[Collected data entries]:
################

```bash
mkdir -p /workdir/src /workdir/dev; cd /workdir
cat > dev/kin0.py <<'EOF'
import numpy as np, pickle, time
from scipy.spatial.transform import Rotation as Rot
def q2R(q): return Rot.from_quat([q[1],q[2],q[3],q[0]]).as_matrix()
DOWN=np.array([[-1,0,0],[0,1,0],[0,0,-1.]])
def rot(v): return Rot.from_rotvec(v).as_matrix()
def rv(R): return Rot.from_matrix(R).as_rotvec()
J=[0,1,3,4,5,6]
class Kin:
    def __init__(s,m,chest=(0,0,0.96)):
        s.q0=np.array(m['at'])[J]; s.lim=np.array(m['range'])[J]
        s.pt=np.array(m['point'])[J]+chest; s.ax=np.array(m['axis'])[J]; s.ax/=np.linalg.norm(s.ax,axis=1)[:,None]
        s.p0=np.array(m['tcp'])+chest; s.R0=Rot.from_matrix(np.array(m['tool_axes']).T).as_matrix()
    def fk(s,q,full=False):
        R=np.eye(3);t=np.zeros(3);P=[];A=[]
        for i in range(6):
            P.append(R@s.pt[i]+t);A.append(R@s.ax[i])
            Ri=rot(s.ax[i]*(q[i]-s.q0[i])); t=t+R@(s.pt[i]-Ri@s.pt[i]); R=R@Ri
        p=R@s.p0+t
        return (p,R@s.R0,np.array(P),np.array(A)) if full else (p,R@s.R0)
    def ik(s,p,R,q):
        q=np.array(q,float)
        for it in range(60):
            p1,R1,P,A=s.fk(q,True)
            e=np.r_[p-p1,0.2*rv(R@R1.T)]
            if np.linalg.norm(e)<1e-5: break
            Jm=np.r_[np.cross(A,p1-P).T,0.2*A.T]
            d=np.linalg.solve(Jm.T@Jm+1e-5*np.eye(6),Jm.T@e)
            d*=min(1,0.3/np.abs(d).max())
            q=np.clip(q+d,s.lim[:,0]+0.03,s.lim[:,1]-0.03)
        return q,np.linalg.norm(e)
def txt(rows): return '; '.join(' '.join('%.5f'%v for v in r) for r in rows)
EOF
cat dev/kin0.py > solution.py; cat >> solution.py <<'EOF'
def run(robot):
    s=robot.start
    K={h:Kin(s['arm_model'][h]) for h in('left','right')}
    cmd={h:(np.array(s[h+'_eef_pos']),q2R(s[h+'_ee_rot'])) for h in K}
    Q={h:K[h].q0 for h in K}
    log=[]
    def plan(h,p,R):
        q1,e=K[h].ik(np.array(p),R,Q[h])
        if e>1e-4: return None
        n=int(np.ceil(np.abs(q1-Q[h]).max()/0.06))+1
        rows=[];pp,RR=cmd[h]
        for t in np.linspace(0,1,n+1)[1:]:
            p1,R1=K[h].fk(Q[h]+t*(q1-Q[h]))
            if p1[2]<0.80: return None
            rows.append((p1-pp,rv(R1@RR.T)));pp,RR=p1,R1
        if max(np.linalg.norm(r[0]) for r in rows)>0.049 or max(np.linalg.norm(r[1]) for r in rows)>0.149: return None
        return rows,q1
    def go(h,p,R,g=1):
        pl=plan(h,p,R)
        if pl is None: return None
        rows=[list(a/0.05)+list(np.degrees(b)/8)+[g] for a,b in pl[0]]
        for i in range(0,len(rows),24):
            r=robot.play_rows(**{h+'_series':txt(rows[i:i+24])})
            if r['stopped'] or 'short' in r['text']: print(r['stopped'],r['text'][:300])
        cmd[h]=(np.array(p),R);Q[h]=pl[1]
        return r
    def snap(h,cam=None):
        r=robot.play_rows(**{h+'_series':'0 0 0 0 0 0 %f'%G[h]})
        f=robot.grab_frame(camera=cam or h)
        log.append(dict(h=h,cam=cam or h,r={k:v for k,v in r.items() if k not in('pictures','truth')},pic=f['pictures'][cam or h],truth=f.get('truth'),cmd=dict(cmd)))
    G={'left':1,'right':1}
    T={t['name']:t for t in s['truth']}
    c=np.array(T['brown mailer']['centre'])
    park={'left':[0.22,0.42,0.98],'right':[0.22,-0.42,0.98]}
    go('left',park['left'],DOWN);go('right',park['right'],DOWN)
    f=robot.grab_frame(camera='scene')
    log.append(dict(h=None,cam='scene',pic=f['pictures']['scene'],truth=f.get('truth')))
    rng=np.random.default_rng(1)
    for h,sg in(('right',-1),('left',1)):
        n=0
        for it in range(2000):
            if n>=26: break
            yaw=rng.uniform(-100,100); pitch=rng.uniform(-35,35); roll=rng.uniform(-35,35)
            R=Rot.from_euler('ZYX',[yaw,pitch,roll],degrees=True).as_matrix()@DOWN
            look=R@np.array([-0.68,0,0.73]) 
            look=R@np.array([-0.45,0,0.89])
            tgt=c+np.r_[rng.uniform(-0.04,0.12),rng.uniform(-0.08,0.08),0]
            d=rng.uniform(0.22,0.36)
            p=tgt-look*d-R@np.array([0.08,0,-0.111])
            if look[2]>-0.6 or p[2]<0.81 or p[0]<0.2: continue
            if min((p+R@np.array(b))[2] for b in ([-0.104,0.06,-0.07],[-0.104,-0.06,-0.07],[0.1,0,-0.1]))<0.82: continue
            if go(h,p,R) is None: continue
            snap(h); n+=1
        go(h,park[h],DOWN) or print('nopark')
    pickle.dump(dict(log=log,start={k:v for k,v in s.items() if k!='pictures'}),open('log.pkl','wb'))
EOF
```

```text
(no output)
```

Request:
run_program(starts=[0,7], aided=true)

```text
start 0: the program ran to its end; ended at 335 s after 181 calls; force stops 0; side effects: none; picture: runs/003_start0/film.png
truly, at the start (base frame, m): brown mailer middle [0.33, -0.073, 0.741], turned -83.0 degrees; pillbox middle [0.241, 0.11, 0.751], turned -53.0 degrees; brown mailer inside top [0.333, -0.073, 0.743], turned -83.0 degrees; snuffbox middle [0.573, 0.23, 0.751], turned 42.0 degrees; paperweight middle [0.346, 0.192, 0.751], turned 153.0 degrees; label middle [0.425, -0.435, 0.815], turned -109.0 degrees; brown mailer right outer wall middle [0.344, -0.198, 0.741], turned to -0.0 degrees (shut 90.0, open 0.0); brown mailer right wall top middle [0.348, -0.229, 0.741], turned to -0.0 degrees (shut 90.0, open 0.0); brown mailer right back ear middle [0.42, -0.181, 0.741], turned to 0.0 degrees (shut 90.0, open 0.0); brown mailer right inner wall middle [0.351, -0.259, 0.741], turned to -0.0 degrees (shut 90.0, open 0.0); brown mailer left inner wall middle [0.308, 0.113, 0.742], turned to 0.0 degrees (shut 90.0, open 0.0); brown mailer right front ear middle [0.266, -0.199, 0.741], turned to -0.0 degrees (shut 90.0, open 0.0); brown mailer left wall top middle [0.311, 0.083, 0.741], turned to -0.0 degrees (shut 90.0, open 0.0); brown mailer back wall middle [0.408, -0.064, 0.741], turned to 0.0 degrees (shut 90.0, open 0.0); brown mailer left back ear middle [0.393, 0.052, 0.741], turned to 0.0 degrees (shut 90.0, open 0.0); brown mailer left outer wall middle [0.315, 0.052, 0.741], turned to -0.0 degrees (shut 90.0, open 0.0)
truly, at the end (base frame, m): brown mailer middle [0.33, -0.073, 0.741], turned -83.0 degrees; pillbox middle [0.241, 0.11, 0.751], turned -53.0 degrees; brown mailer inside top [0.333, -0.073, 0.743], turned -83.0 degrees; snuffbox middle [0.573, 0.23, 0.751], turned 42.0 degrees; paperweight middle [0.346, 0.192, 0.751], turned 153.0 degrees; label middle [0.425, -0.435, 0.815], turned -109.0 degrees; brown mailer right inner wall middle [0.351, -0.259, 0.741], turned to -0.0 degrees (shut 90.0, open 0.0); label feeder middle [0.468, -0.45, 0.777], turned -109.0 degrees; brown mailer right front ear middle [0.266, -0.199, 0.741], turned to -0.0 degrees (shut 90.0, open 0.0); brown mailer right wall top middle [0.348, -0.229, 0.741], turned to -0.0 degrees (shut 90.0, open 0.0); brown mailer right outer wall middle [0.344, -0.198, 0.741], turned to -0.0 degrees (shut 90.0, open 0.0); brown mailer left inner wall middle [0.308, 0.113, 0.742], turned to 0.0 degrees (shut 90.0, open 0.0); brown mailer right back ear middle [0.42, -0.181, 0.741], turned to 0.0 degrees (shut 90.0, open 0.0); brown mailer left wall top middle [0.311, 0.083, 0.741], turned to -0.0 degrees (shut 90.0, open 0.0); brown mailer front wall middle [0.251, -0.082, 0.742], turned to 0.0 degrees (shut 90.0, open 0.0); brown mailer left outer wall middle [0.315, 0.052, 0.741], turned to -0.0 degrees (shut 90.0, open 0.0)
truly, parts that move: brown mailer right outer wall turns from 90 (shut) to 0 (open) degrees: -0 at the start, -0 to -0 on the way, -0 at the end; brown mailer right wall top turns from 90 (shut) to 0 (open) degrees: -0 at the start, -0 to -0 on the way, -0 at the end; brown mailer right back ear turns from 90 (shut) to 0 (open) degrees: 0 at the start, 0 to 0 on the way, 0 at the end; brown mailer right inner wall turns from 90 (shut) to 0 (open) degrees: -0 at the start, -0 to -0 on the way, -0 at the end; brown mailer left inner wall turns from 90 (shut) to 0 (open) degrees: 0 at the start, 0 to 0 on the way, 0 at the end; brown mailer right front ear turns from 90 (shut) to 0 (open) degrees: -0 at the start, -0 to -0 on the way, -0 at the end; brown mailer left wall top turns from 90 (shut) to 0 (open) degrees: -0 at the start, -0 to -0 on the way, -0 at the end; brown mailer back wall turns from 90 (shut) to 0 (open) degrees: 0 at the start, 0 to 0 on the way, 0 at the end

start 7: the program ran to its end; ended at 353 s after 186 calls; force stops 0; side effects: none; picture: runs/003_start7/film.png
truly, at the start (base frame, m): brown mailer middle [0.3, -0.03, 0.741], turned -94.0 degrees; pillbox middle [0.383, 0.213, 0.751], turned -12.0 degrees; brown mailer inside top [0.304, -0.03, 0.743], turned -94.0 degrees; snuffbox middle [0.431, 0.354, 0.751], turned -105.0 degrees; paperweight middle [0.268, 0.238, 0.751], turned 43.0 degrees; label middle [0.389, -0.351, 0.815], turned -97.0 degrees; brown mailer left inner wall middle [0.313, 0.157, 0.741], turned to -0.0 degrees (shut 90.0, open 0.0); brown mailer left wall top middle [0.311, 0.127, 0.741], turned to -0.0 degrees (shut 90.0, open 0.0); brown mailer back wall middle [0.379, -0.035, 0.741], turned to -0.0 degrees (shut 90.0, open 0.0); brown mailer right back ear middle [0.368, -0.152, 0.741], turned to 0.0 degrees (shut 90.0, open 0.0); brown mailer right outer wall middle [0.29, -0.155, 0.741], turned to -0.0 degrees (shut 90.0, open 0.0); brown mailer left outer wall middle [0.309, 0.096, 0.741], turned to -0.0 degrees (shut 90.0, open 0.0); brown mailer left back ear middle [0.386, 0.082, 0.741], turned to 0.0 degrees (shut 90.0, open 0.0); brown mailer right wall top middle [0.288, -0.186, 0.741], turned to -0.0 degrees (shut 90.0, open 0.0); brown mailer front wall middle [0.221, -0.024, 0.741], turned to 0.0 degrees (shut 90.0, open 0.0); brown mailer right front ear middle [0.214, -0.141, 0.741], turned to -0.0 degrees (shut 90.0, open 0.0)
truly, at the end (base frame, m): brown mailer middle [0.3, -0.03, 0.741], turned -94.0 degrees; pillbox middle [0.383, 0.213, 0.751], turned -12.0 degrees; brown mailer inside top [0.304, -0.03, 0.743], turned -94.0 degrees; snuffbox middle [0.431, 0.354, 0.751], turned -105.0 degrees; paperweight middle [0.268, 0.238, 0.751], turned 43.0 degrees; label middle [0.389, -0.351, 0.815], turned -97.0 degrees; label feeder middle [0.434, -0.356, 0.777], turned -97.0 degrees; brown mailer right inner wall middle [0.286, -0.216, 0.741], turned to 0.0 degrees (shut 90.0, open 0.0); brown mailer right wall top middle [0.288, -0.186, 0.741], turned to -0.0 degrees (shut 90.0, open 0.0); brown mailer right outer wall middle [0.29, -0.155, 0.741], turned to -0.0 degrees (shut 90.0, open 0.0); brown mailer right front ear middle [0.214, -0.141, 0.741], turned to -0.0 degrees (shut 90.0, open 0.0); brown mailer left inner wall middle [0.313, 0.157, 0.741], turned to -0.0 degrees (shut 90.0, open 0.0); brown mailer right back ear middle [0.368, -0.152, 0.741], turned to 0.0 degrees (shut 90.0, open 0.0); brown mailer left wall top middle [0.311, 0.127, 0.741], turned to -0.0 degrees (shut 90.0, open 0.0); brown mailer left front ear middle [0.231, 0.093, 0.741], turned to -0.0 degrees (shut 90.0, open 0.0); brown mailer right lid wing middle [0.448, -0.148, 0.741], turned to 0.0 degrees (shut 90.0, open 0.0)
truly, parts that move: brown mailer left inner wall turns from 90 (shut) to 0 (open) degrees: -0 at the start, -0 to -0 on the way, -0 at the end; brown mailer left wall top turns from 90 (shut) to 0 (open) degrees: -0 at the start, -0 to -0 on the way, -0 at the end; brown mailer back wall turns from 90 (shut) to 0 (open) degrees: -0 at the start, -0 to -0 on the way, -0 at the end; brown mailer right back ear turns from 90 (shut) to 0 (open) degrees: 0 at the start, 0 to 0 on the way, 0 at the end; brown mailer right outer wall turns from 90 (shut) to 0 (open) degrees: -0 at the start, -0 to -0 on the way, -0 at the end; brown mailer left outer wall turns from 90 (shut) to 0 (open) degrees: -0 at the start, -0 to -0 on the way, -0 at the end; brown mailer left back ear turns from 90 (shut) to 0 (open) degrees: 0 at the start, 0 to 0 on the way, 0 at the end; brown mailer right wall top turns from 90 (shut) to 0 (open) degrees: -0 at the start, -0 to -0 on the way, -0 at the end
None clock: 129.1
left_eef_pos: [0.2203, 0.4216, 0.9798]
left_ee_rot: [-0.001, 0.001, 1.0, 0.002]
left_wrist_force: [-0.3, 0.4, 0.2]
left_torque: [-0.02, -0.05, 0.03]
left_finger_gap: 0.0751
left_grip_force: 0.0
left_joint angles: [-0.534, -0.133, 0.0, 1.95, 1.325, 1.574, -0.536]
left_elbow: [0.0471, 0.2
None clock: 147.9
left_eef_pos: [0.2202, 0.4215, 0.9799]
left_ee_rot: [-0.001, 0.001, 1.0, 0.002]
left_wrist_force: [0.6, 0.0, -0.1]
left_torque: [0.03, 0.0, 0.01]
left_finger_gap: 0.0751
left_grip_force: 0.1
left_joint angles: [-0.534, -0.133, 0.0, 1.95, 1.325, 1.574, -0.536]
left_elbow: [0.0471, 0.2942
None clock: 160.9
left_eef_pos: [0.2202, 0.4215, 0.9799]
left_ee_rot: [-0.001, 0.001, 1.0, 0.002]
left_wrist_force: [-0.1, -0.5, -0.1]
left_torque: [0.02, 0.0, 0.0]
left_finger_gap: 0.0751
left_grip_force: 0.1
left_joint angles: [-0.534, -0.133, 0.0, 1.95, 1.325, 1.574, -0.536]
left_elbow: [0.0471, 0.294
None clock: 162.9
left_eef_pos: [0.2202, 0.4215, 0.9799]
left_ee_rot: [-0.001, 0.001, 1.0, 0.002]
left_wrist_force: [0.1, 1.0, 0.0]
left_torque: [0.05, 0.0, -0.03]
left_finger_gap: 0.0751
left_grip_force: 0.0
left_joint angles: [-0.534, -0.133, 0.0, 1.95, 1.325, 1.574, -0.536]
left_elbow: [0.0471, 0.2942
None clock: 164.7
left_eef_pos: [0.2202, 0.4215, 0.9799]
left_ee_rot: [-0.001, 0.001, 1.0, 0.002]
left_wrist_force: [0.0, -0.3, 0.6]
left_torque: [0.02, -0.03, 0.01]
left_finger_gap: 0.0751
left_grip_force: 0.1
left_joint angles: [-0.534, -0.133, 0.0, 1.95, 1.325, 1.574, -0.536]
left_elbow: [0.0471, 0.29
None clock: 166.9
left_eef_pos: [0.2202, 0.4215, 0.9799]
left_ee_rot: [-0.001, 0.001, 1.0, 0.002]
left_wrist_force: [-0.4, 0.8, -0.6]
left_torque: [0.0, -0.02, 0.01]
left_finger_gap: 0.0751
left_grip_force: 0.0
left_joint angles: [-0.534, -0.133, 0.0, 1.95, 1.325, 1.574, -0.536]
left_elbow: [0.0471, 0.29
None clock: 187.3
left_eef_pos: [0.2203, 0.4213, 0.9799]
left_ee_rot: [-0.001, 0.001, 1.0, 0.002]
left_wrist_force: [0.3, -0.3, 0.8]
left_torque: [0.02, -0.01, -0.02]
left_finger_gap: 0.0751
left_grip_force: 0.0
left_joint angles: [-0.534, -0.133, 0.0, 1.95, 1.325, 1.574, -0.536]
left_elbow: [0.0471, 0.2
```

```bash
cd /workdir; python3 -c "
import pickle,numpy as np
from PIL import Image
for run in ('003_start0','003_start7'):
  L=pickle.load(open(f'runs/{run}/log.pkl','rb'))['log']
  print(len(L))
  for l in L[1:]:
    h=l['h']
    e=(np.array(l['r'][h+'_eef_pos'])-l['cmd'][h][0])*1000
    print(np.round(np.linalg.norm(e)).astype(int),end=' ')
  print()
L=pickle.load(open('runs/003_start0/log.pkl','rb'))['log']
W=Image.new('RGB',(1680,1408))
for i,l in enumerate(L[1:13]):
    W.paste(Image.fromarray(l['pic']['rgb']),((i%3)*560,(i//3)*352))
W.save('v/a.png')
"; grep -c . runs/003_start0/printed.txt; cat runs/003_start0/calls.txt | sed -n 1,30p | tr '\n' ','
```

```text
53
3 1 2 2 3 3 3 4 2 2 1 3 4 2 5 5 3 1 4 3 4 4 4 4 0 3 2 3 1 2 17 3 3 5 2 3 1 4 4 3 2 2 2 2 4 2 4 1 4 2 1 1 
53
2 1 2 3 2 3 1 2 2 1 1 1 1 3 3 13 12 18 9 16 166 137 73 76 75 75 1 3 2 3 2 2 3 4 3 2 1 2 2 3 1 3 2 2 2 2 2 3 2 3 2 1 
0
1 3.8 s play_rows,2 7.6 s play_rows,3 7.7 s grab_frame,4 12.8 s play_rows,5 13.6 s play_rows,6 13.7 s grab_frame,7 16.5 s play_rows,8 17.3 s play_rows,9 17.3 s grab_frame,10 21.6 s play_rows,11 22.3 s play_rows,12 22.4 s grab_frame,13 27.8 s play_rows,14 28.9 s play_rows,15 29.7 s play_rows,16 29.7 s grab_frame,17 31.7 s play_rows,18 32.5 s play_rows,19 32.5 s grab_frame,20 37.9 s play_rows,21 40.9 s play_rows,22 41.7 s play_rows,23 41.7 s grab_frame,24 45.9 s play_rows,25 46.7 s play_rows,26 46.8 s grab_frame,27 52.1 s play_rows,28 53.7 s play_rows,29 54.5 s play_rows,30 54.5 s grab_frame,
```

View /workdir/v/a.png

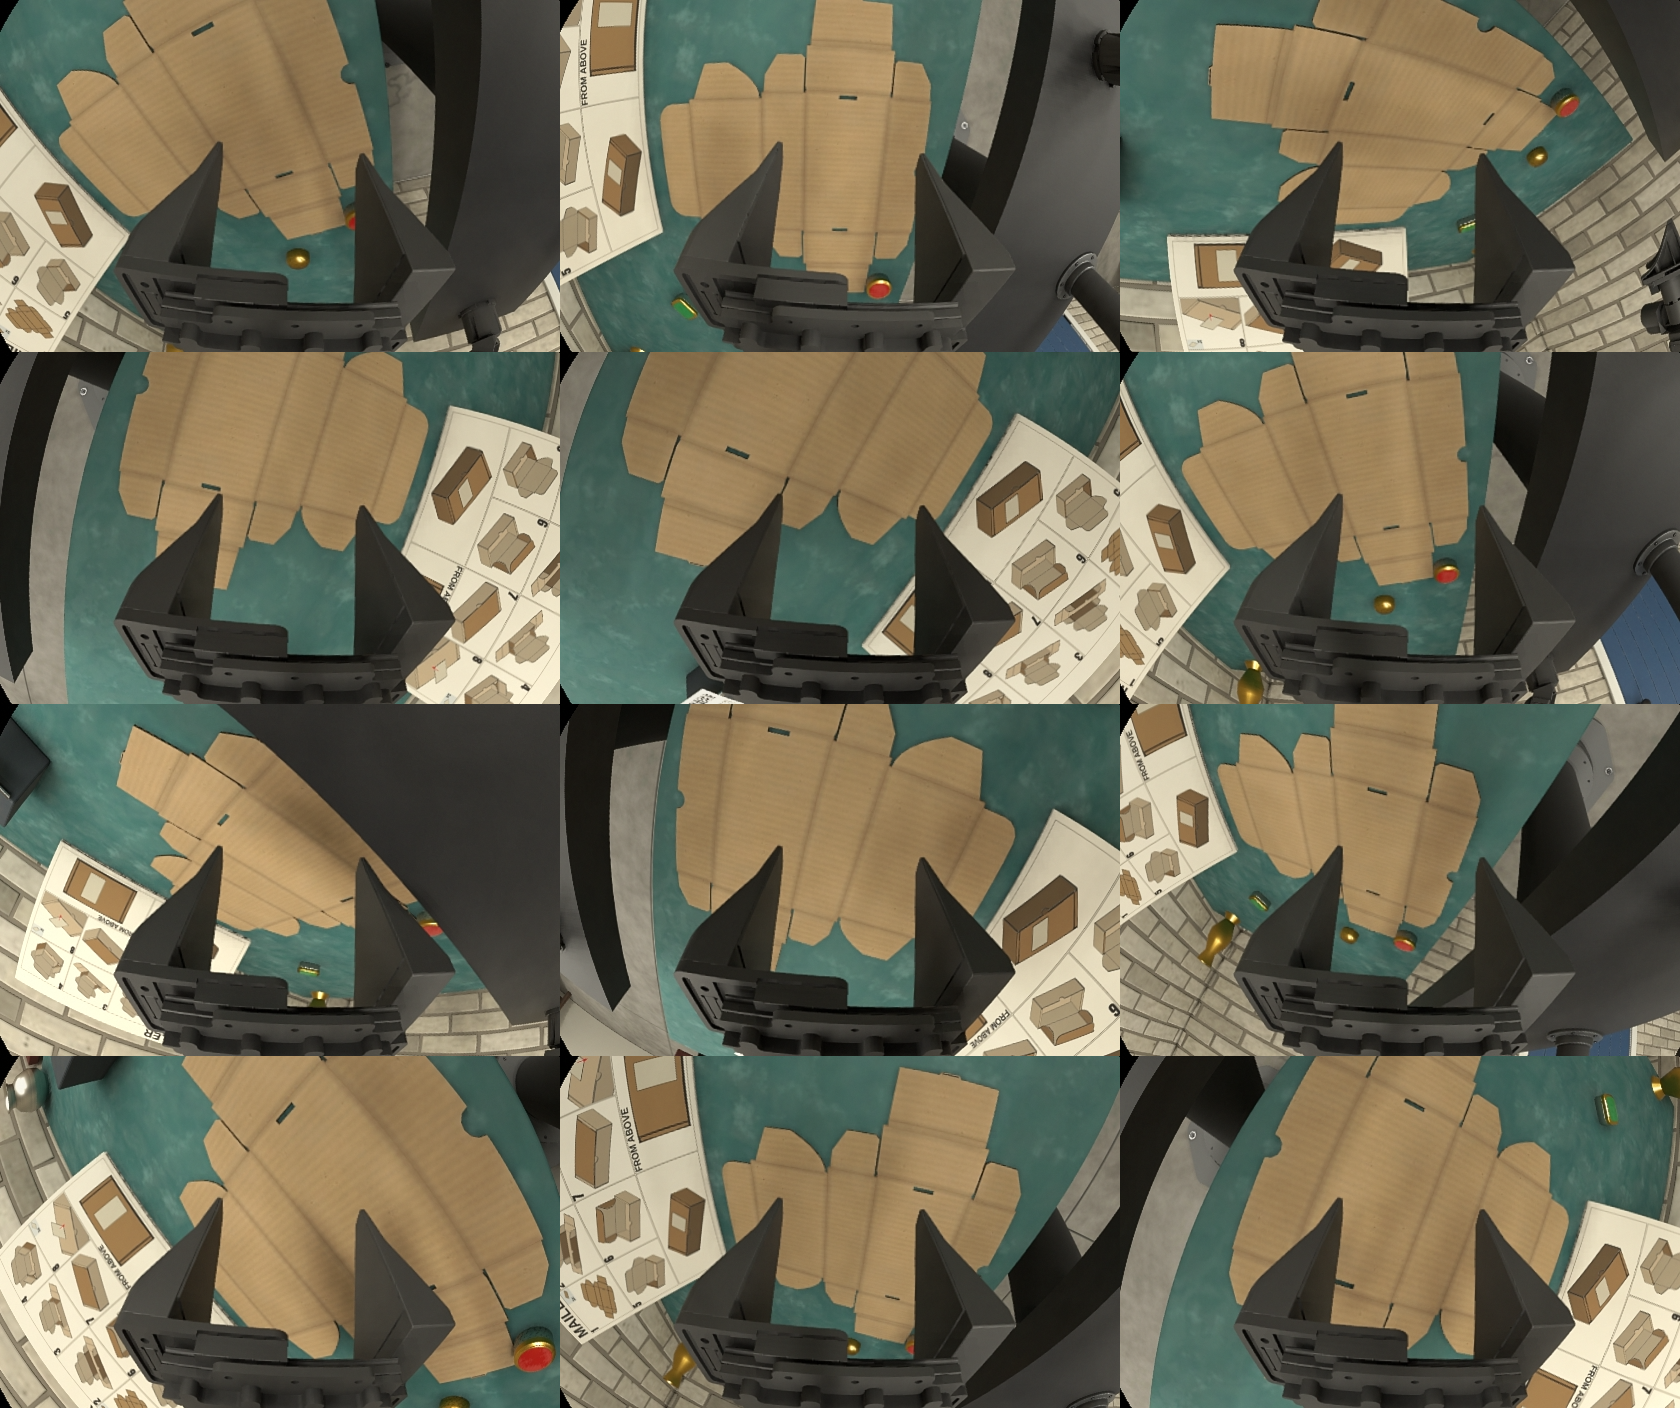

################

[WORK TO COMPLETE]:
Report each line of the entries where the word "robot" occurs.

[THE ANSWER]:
def run(robot):
    s=robot.start
            r=robot.play_rows(**{h+'_series':txt(rows[i:i+24])})
        r=robot.play_rows(**{h+'_series':'0 0 0 0 0 0 %f'%G[h]})
        f=robot.grab_frame(camera=cam or h)
    f=robot.grab_frame(camera='scene')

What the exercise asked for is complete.